If calculating the interference selectively reduces the variance between participants, the ICC of the Stroop interference might decrease more substantially in a cross-over design. Test-retest research measures of the Stroop task involve only two observations per participant. On the other hand, cross-over designs involve at least four measures per participant (e.g., experimental condition and control condition × pre-test and post-test). Given that the positive impact of exercise on the inhibitory function is small to medium (Lambourne and Tomporowski, 2010; Voss et al., 2011), cross-over designs need to enhance statistical power using measurements with high ICC. However, to the best of our knowledge, no previous investigations have reported ICC of the Stroop test performance and interference for cross-over designs. Therefore, we investigated the ICC of the Stroop task in a cross-over design investigating the effect of exercise on inhibitory function.
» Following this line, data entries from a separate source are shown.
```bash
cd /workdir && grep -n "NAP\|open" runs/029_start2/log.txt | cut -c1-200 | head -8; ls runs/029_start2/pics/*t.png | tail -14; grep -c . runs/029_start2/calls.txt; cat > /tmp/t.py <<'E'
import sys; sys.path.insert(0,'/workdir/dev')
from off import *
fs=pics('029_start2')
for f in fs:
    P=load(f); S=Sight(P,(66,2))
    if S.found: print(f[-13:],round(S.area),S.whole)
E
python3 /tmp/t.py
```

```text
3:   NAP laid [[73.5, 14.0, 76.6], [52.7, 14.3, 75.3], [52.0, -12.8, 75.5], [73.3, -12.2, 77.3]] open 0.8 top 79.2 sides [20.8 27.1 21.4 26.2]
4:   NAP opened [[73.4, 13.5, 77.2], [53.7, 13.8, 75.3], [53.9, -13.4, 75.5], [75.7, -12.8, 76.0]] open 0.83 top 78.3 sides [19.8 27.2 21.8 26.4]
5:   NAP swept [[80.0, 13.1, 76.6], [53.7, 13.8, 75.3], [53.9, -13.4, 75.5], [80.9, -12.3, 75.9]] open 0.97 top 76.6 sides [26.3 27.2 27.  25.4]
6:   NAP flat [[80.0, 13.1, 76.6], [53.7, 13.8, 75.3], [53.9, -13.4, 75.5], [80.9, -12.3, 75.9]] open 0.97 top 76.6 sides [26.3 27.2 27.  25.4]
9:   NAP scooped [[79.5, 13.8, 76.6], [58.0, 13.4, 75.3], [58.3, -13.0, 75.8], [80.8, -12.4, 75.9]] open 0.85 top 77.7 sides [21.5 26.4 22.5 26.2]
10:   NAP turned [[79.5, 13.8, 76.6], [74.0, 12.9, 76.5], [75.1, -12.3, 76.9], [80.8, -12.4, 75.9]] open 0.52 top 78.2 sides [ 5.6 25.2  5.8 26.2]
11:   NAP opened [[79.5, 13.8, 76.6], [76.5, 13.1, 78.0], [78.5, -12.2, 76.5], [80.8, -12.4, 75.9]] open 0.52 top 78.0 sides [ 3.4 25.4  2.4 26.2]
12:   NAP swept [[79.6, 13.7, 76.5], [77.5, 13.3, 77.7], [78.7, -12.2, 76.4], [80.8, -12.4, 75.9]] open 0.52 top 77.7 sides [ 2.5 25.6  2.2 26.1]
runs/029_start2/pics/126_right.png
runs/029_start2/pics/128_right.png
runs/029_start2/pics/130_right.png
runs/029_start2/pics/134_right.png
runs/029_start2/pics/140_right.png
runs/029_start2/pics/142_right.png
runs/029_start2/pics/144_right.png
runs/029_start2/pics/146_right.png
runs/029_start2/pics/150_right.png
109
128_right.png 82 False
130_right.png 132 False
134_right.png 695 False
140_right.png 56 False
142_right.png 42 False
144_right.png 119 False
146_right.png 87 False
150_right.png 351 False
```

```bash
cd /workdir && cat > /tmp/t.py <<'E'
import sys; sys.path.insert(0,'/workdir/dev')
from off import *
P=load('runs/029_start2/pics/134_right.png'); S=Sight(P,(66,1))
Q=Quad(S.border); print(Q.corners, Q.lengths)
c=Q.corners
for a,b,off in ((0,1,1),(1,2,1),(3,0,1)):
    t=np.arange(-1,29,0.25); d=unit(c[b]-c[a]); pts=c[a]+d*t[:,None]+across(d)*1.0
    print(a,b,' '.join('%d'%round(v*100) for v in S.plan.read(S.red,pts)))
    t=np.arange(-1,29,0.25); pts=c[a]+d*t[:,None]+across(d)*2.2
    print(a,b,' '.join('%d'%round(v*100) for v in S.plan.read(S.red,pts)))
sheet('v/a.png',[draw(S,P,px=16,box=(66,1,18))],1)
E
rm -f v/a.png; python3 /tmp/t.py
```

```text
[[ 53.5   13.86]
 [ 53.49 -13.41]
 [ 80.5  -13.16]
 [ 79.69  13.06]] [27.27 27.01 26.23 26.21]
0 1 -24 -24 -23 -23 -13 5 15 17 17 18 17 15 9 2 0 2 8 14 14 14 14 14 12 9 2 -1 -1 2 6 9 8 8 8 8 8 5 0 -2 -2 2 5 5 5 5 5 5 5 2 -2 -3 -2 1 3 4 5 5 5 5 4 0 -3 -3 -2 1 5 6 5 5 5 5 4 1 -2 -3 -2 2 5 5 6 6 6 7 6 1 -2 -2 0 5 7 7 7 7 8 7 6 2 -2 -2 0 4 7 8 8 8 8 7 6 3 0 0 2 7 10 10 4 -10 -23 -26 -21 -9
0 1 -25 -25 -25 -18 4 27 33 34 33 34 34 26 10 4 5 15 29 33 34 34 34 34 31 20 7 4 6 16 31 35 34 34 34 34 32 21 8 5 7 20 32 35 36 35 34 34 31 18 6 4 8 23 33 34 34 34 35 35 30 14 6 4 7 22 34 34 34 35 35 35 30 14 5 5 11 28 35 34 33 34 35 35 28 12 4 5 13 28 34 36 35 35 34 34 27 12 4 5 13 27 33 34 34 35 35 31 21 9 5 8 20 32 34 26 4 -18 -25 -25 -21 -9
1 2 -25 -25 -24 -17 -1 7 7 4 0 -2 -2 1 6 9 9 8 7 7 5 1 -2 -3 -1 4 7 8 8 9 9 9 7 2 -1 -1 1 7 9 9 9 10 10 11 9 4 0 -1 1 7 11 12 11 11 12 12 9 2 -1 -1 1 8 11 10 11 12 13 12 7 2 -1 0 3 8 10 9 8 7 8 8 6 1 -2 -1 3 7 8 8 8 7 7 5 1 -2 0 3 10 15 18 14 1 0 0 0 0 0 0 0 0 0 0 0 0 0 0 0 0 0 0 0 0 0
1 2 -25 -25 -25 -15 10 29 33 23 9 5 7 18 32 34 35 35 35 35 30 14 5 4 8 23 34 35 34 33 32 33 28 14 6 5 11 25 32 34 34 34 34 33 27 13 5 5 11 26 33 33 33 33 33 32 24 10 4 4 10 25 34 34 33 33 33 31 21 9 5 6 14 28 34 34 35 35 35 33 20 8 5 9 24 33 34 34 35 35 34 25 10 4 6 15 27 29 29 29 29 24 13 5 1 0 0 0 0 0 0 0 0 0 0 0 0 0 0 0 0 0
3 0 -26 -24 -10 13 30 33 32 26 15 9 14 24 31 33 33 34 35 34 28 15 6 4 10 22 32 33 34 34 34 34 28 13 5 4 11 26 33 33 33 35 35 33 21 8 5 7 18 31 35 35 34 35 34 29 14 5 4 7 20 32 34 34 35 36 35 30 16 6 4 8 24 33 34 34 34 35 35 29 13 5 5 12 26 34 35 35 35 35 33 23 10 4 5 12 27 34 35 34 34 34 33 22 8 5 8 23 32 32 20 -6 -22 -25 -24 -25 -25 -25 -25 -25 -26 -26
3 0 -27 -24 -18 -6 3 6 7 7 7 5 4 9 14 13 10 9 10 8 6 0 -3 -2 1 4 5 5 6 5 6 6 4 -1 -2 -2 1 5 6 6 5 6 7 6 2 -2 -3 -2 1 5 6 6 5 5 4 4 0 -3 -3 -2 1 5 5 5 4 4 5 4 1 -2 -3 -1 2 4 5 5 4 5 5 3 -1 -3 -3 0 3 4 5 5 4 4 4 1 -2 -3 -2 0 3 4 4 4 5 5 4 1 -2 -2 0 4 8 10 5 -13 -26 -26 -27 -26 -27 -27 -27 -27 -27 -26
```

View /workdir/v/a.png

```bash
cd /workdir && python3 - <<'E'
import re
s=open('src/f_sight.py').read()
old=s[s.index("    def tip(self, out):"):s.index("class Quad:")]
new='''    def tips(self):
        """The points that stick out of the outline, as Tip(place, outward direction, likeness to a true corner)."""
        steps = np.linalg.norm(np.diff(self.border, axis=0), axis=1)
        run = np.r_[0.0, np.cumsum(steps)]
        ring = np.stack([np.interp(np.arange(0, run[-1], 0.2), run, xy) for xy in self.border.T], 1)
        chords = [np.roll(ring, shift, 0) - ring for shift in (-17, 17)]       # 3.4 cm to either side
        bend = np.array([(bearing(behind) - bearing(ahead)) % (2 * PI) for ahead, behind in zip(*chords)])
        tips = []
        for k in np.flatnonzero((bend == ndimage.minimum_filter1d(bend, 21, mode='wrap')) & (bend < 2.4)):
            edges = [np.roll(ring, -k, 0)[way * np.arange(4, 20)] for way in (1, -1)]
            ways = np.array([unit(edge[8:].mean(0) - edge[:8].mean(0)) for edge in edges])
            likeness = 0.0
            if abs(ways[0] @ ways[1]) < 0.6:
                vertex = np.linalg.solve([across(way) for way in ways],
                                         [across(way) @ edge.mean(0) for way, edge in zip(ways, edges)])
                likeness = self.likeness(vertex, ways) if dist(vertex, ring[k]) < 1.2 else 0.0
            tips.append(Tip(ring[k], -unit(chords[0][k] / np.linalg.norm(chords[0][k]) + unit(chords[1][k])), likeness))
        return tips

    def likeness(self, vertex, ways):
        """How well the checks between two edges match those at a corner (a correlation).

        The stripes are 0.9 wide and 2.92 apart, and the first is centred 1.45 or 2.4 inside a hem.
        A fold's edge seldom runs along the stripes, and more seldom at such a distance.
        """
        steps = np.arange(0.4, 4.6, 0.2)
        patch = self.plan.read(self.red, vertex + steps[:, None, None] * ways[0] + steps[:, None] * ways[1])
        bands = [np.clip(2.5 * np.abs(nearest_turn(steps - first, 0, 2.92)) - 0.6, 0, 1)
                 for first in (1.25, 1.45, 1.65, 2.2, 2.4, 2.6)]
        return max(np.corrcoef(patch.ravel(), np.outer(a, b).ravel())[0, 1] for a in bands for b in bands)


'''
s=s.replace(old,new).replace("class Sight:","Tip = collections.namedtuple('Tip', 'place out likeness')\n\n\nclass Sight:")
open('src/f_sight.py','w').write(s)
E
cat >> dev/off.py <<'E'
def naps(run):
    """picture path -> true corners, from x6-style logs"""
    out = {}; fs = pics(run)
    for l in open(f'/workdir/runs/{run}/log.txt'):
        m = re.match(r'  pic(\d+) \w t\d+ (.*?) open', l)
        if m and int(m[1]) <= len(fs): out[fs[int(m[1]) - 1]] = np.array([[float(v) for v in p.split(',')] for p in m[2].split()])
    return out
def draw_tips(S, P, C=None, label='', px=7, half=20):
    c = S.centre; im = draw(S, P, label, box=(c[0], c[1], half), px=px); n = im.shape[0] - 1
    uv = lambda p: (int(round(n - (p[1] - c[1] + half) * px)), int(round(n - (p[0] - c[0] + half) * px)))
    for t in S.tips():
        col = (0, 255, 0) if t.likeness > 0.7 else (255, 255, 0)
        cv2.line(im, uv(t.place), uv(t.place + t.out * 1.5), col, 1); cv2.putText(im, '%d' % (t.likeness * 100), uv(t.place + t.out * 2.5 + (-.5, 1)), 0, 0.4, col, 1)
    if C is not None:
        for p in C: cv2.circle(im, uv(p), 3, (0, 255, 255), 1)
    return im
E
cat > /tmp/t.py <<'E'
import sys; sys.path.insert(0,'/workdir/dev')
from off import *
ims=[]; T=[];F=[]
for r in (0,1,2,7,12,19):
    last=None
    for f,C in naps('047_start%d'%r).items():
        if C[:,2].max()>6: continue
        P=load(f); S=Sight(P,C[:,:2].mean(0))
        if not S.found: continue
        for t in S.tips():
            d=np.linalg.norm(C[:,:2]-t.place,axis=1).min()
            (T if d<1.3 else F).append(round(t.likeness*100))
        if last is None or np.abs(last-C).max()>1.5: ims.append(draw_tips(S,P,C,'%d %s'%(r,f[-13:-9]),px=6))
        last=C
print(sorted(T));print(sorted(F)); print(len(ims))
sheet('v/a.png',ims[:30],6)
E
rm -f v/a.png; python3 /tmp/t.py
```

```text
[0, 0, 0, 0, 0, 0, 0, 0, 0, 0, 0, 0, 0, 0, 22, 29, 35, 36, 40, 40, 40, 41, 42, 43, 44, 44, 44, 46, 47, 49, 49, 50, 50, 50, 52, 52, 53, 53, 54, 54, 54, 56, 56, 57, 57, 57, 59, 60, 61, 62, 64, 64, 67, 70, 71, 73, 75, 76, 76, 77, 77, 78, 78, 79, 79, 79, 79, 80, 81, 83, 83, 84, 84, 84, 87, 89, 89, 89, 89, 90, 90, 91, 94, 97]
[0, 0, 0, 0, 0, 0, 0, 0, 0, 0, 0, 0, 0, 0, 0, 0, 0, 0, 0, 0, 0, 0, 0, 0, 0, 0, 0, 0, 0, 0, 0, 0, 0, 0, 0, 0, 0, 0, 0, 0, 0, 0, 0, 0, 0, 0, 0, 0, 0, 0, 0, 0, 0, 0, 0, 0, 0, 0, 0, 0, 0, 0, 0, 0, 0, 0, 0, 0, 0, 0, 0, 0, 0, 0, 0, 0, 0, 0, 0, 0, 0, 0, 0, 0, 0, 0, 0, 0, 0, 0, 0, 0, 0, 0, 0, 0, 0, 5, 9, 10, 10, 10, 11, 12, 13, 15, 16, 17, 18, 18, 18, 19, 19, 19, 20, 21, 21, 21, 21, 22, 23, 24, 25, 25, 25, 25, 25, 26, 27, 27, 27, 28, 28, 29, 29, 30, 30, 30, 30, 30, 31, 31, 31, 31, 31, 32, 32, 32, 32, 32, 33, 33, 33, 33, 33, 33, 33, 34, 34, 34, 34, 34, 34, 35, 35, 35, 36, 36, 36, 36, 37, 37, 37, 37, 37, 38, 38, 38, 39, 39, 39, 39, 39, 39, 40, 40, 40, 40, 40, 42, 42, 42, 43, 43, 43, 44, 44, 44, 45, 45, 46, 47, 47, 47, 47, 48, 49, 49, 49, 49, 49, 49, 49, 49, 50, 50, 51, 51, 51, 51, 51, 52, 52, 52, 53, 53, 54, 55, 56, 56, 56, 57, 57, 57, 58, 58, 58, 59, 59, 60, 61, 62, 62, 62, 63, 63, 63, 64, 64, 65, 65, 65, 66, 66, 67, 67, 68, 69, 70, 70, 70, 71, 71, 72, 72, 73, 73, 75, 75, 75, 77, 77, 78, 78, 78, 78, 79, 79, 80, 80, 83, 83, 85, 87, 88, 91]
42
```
One of the reasons why ICC in cross-over design research has not been reported is concerned with statistical analysis. The ICC is commonly calculated using the outputs of one- or two-way analysis of variance (ANOVA) in which one factor is participants. The ANOVA uses the moment method to estimate variance components. This method cannot directly distinguish the variance between participants and the residual variance. Even in a simple test-retest design with both between participants variance and the residual variance as random effects, the moment method cannot distinguish between the two variances. However, the moment method estimates the between participants variance by subtracting from the total random effects’ variance (the sum of the variance between participants and the residual) to the residual variance (Shrout and Fleiss, 1979). Therefore, this method can yield a negative ICC when a sum of variance components of individual differences is smaller than a residual variance, which is substantially meaningless. This disadvantage is a challenge to apply ANOVA in cross-over designs in which there are multiple variances associated with individual differences.
To be able to calculate ICC in a cross-over design, Nakagawa and Schielzeth (2010) and Hedge et al. (2018) suggest using the linear mixed model (LMM), also known as a multilevel model or a hierarchical linear model. The LMM, unlike ANOVA, can estimate each parameter using maximum likelihood (ML) or restricted maximum likelihood (REML), computing multiple variances associated with individual differences separately from the residual variance. Brouwer et al. (2012) and Demetrashvili et al. (2016) demonstrated that the ICC can be calculated using the LMM even in complicated research designs which have multiple variances associated with individual differences. We aimed to calculate the ICC for the Stroop task in a cross-over design investigating an acute exercise effect on inhibitory function and to consider the ICCs’ influence on revealing the effect of acute exercises. We also calculated ICC of the reverse-Stroop task. As described above, although the reverse-Stroop task is a useful measurement, no previous reports have reported the ICC for reverse-Stroop tasks.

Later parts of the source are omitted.